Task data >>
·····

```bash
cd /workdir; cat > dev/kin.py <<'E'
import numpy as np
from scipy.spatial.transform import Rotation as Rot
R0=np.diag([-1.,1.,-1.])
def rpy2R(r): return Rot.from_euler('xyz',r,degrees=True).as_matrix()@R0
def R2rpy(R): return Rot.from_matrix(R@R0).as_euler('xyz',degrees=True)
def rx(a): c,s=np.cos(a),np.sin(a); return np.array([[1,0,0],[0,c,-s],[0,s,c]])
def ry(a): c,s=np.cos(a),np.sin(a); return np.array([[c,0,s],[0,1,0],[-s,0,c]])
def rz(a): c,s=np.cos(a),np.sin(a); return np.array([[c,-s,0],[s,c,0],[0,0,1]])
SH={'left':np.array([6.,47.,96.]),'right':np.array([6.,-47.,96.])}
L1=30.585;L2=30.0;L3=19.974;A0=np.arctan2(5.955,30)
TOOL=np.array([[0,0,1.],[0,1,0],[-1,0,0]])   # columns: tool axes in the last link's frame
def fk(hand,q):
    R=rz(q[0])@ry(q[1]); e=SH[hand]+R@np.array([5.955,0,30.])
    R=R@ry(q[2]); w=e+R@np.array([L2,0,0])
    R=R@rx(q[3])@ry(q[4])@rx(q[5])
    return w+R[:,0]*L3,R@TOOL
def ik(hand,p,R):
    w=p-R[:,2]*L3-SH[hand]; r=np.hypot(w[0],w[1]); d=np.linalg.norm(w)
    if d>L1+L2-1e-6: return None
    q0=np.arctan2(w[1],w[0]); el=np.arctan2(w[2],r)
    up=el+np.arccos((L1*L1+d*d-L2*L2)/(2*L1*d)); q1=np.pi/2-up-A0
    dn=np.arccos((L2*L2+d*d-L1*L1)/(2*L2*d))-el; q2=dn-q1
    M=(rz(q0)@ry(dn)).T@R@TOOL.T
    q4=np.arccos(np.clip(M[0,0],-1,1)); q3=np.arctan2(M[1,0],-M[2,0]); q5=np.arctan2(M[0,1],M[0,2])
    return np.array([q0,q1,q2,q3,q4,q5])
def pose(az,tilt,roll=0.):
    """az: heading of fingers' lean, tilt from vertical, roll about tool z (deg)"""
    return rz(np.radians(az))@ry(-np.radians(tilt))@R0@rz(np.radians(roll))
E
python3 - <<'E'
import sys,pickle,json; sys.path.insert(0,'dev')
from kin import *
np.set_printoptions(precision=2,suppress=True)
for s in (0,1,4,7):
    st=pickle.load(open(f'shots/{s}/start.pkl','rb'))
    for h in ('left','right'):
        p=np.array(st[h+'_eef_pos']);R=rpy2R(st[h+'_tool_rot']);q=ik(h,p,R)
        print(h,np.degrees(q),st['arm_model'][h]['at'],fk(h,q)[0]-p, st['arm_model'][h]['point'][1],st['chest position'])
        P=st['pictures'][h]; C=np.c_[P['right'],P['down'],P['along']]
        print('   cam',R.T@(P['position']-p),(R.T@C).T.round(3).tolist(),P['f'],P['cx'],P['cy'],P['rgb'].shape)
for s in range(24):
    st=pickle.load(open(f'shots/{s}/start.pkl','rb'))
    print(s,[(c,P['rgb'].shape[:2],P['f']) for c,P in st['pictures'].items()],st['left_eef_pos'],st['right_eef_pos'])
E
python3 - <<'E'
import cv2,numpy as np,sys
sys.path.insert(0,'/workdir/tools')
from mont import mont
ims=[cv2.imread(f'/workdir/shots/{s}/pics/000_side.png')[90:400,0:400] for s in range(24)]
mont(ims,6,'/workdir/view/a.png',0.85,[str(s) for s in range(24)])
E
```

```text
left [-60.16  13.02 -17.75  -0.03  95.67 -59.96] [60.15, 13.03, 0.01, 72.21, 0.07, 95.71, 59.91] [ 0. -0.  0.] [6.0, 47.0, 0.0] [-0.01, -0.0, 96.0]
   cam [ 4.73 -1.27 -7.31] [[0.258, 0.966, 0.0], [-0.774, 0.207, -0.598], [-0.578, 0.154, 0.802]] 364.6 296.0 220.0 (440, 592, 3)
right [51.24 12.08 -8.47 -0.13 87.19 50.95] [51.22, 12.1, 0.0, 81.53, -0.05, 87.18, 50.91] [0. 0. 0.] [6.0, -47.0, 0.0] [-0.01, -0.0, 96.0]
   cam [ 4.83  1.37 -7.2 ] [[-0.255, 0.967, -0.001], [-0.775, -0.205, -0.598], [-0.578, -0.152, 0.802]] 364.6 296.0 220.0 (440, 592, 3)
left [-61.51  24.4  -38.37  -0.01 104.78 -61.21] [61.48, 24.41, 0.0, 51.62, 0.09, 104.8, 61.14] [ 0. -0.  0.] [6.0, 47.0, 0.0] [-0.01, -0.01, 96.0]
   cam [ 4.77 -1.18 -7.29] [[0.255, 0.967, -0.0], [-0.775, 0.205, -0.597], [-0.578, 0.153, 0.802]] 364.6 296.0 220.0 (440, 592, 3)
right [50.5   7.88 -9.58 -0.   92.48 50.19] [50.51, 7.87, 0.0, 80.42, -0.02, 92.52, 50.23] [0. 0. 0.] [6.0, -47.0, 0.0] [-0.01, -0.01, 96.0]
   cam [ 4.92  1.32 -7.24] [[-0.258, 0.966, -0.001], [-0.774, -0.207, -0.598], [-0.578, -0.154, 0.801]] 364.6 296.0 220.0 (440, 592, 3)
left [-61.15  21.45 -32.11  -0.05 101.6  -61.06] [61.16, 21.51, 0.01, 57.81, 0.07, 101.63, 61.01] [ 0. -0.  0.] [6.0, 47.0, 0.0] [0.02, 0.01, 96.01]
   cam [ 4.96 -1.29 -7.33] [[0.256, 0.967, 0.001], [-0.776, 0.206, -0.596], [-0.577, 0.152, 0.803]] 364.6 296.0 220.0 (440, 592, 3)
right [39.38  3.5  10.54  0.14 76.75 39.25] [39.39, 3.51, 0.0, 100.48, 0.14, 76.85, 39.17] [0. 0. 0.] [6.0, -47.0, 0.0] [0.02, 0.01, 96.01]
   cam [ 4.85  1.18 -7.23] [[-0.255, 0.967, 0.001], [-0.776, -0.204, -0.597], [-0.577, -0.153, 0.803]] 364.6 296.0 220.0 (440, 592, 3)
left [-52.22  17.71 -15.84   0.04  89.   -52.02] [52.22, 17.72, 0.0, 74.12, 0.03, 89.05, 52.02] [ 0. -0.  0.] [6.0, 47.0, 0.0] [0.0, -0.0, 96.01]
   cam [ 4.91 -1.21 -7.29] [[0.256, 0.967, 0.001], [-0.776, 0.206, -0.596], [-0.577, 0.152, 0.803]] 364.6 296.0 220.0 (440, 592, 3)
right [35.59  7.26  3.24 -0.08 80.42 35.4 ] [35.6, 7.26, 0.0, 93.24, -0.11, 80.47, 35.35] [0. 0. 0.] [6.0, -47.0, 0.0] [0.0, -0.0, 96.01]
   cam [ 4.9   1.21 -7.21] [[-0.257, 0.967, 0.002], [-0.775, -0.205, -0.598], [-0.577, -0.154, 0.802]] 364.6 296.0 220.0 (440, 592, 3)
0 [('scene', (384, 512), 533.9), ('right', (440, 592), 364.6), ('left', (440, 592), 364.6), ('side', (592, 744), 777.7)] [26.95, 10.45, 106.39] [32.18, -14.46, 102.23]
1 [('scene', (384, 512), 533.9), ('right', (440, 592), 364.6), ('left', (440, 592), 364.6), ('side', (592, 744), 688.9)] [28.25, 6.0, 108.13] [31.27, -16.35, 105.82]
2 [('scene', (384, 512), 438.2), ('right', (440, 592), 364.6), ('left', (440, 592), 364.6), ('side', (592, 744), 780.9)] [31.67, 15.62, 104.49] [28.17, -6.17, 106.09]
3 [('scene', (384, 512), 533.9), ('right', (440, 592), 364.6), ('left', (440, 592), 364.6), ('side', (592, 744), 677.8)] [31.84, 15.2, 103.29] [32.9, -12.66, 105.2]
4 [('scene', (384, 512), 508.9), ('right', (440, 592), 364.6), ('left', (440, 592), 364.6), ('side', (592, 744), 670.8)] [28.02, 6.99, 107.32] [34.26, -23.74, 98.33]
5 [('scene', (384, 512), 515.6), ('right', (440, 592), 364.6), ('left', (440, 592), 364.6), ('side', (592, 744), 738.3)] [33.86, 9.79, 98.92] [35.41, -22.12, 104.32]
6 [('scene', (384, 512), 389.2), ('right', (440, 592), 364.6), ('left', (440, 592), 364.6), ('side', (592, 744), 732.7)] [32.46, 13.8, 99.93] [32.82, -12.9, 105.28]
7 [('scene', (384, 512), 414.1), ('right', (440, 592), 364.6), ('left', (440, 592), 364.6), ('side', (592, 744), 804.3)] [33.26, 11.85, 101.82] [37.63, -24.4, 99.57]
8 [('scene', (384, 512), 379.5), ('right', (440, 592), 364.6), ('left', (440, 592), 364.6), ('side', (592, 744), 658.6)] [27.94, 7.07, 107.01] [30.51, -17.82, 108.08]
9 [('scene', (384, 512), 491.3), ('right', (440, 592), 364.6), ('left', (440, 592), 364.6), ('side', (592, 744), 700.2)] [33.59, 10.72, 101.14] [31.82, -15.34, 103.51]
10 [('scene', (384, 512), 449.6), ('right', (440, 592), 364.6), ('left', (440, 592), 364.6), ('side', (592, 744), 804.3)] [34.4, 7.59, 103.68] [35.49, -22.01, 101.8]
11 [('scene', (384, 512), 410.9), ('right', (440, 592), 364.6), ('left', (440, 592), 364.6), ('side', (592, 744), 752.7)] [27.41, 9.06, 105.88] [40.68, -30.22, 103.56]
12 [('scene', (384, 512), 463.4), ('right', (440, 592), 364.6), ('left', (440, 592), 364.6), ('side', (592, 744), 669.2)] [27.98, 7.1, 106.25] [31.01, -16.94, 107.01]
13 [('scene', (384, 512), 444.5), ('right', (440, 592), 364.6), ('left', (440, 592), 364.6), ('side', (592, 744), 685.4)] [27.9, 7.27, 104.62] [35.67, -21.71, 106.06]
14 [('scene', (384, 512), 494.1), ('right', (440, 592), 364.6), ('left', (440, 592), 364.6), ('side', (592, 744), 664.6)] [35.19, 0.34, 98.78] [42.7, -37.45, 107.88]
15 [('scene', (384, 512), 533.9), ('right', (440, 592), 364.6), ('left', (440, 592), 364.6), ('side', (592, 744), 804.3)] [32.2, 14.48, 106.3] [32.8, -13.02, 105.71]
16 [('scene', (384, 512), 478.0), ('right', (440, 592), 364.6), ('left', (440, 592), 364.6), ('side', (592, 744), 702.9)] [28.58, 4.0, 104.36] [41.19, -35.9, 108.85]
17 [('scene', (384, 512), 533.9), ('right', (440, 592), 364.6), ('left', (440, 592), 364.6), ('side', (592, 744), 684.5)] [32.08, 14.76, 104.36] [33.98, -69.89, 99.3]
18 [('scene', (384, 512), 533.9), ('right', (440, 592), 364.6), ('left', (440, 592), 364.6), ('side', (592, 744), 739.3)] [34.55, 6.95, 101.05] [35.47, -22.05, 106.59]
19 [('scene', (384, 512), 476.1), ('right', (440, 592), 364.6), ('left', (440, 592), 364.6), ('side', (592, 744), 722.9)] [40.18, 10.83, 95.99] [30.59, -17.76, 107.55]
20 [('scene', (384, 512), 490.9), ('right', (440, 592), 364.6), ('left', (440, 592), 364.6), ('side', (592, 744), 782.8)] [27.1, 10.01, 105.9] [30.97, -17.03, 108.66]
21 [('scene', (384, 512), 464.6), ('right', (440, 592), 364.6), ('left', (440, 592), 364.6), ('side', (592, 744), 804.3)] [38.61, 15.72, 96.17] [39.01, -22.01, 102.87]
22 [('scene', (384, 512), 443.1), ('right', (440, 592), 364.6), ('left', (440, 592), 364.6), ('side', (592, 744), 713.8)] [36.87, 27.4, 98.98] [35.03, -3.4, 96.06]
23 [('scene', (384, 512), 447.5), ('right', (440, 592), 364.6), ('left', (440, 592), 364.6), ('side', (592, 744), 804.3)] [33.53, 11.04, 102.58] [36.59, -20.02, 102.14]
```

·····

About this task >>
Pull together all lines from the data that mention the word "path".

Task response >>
import sys,pickle,json; sys.path.insert(0,'dev')
sys.path.insert(0,'/workdir/tools')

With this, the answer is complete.